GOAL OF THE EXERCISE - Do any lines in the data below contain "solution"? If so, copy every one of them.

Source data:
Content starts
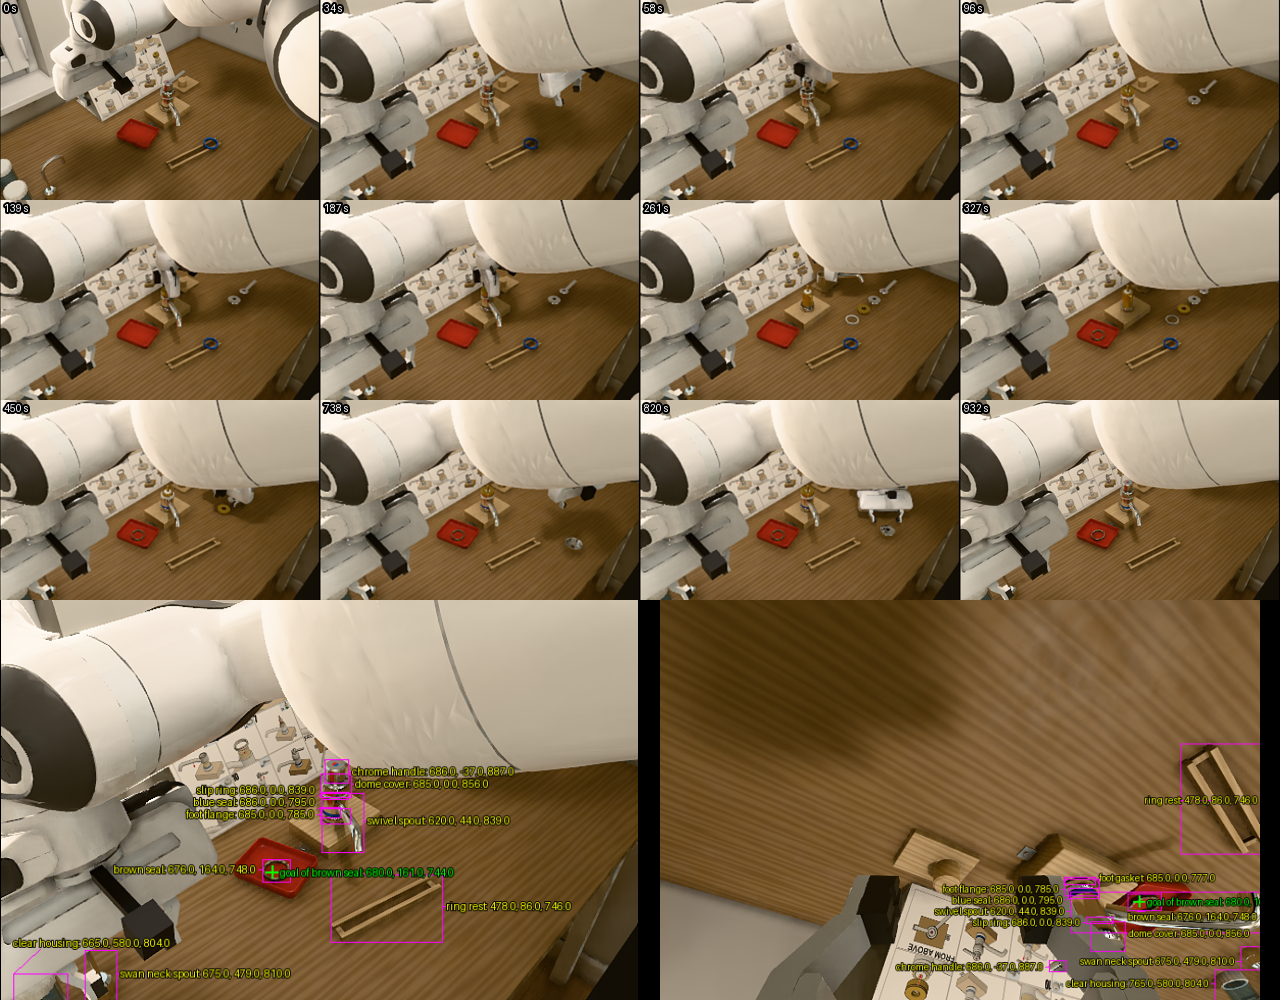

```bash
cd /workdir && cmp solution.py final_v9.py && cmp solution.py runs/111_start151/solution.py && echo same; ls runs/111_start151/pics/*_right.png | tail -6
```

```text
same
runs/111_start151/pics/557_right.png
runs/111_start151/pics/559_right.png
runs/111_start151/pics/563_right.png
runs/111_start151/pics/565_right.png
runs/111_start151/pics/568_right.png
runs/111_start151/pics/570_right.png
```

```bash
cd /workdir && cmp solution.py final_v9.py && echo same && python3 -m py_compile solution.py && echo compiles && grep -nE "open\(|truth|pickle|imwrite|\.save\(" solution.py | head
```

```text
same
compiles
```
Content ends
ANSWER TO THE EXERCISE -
cd /workdir && cmp solution.py final_v9.py && cmp solution.py runs/111_start151/solution.py && echo same; ls runs/111_start151/pics/*_right.png | tail -6
cd /workdir && cmp solution.py final_v9.py && echo same && python3 -m py_compile solution.py && echo compiles && grep -nE "open\(|truth|pickle|imwrite|\.save\(" solution.py | head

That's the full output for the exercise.